Friday, April 27, 2007
Will California farmers have enough workers for the summer harvest?
JULIANA BARBASSA - The Associated Press

Cherries are starting to blush red in California's warm southern reaches, but farmers are eyeing the first big summer crop with concern, unsure if they'll have enough hands for the harvest.

In recent years, growers in America's most bountiful farmland have watched tighter border enforcement and competition from the booming construction industry threaten their labor supply.

The building bubble has burst, but will laborers come back to lower-paying, backbreaking jobs in the fields? Growers are doubtful.

"We're hoping they'll show up," said Bruce Fry, whose Bing cherries near Lodi are starting to turn from straw yellow to the first pale shades of red.

His family has worked the land since 1855, and seasonal workers have always returned for the harvest in mid-May after the long growing period when they're not needed. Fry believes he might attract enough workers, but the number of people who come by looking for jobs is dwindling. "We're taking a leap of faith," he said.

California harvests about half the nation's fruits, nuts and vegetables -- a massive undertaking that requires about 225,000 workers year-round -- double that during the peak summer season. More than half are immigrants who cross the Mexican border illegally and travel from field to field picking some 400 different crops that each ripen at different times.

Last year, that seasonal migration was marked by spot worker shortages, and some fruit was left to rot in the fields.

President Bush's plan to secure the border relies on raising the number of U.S. Border Patrol agents from about 12,000 to 18,000 by the end of 2008, which would further limit the number of immigrant workers who can reach the farm jobs waiting for them.

The labor pool has been further diminished by the exploding Central Valley real estate market of recent years. Former farm fields have sprouted subdivisions, and tiny rural hamlets have transformed into sprawling suburbs.

But the demand for new homes cooled following a boom in foreclosures in the state's rural heartland brought on partly by the collapse of mortgage lending to homeowners with weak credit.
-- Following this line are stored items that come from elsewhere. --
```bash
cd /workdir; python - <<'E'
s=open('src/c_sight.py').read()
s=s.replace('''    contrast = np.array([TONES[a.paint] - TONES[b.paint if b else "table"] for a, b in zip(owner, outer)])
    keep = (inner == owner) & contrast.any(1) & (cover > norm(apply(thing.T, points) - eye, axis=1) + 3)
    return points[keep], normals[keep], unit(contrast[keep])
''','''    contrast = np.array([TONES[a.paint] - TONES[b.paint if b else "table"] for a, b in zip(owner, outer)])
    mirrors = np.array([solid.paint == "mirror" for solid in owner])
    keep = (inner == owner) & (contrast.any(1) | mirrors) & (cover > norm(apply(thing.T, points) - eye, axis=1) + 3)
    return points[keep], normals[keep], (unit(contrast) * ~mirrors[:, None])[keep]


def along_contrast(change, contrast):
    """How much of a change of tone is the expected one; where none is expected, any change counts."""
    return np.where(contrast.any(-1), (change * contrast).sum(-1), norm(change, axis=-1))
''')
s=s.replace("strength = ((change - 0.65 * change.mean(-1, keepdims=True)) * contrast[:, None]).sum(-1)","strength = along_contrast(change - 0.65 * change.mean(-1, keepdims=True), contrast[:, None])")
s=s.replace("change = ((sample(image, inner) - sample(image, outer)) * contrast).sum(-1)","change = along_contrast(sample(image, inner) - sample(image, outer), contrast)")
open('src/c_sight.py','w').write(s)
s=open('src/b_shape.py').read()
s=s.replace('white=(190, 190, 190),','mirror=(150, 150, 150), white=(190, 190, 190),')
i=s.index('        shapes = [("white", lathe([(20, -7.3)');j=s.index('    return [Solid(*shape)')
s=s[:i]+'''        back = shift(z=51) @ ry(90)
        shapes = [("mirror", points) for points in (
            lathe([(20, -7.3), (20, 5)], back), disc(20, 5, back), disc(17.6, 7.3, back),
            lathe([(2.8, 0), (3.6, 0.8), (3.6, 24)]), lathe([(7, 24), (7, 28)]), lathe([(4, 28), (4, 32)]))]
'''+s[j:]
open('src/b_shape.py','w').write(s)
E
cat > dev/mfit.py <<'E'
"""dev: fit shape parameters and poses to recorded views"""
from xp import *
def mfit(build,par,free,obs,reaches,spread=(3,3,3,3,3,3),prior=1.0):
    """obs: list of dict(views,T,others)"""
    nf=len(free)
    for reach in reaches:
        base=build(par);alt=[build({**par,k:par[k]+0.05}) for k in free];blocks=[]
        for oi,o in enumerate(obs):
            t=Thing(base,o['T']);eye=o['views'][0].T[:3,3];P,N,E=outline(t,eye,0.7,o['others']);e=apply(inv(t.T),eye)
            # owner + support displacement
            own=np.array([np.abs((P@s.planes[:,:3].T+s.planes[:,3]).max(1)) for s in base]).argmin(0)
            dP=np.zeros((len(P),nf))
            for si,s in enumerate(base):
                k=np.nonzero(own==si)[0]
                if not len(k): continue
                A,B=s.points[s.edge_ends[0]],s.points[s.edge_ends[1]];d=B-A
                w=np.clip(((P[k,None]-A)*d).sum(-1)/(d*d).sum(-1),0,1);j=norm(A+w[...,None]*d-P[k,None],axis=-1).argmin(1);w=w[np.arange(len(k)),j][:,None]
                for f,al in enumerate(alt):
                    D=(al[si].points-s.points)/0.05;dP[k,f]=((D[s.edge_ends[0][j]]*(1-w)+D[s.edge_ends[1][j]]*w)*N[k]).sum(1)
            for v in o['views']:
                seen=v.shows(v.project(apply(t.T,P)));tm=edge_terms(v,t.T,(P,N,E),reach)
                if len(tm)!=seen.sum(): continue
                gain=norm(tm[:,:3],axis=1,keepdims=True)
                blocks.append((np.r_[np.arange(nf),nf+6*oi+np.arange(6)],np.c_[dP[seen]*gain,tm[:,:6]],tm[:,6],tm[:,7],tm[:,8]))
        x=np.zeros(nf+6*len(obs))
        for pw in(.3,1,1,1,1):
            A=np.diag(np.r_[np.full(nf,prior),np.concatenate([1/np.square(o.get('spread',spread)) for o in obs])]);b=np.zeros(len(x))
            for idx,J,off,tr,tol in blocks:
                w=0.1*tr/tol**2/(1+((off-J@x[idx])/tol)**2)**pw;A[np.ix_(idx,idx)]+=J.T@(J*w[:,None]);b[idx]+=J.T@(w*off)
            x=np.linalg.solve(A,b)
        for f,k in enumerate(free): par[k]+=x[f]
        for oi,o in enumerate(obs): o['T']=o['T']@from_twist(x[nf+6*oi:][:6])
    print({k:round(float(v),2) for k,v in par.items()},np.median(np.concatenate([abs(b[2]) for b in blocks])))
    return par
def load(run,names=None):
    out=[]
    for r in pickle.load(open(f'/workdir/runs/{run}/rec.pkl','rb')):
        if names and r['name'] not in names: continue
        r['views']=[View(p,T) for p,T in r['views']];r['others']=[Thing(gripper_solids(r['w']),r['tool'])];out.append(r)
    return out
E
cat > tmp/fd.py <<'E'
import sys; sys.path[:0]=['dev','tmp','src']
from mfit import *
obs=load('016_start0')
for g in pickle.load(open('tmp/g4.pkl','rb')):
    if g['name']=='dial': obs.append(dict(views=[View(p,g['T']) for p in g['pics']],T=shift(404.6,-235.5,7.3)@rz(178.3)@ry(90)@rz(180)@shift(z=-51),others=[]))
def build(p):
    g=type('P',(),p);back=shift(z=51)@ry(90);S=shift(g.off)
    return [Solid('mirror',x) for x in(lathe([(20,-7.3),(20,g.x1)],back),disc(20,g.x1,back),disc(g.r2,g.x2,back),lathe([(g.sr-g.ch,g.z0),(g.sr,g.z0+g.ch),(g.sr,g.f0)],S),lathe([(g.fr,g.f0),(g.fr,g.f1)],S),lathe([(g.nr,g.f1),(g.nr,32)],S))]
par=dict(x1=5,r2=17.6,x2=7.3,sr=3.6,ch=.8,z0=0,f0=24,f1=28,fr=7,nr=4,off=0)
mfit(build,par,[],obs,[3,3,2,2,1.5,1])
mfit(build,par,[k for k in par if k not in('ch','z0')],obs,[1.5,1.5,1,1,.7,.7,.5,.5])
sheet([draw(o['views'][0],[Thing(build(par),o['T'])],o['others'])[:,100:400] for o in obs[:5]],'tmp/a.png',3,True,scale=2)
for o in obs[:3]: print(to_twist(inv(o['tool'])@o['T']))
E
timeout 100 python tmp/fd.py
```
That fueled speculation that former field hands would gravitate back to the farm.

But Wenceslau Covarubias, who doubled his salary to $15 when he left the fields three years ago to help build homes, isn't going back.

"You can't go backward in life," he said. "In construction, I can learn more, I can keep going up."

He traded his aging Honda for a new Ford Explorer, learned to lay cement for home foundations and do detailed tilework. These are skills he's proud of.

Although the construction slowdown is sinking in -- work has been stop and go for a month in Shaver Lake, a town in the Sierra Nevada foothills where he's been working -- Covarubias said he'll hold out for that kind of work.

"I'm sure some people will go back to (agriculture), but I think that'll be the exception, not the rule," said Phil Martin, a University of California, Davis labor economist.

Farmers realize they can't match the wages and stability that led immigrants to take 60 percent of the 1 million construction jobs created during the 2004-2006 building boom, according to U.S. Census data analyzed by the Pew Hispanic Center.

"You get used to a certain lifestyle, a certain pay scale, and it's difficult to go back," said Henry Vega, of Ventura County, a labor contractor who grows 65 acres of strawberries and avocados and manages another 1,000 acres. "You're hot and dirty in the fields."

So far this year, there's been no measurable national shortage of farmworkers, said Phil Martin, a University of California, Davis labor economist. But growers working winter crops like strawberries said they're already feeling the pinch.

One of Vega's strawberry plots, normally harvested by 240 workers, is being picked by 160. That shortfall is forcing him to harvest more slowly. This means picking berries that are too ripe to be sold fresh. The fruit can be canned or juiced -- but both are less profitable options.

"I've been in this business for 25 years, and it's getting worse every year," he said. "We're just up against a real tough situation. There's a lot of production and just not enough workers."

Aware of the relentless demand for workers in California's fields, farmers like Vega are keeping one eye on their crops and one on Capitol Hill, where in the next few months President Bush and Congress will discuss immigration proposals that could hinder or help their plight.

A group of 25 California farmers -- fruit and vegetable growers, nursery owners, dairymen -- went to Washington last week to lobby for immigration reform that would allow them to bring temporary workers from Mexico legally.

Many of California's crops, such as Vega's strawberries and Fry's cherries, are labor intensive and have to be hand-harvested. The future of the industry depends on having a reliable source of workers, said Jack King, charged with national affairs for the California Farm Bureau.

"The problem's not going away," he said. "We need to think of some long-term solutions."
This story appeared in The Daily Herald on page D6.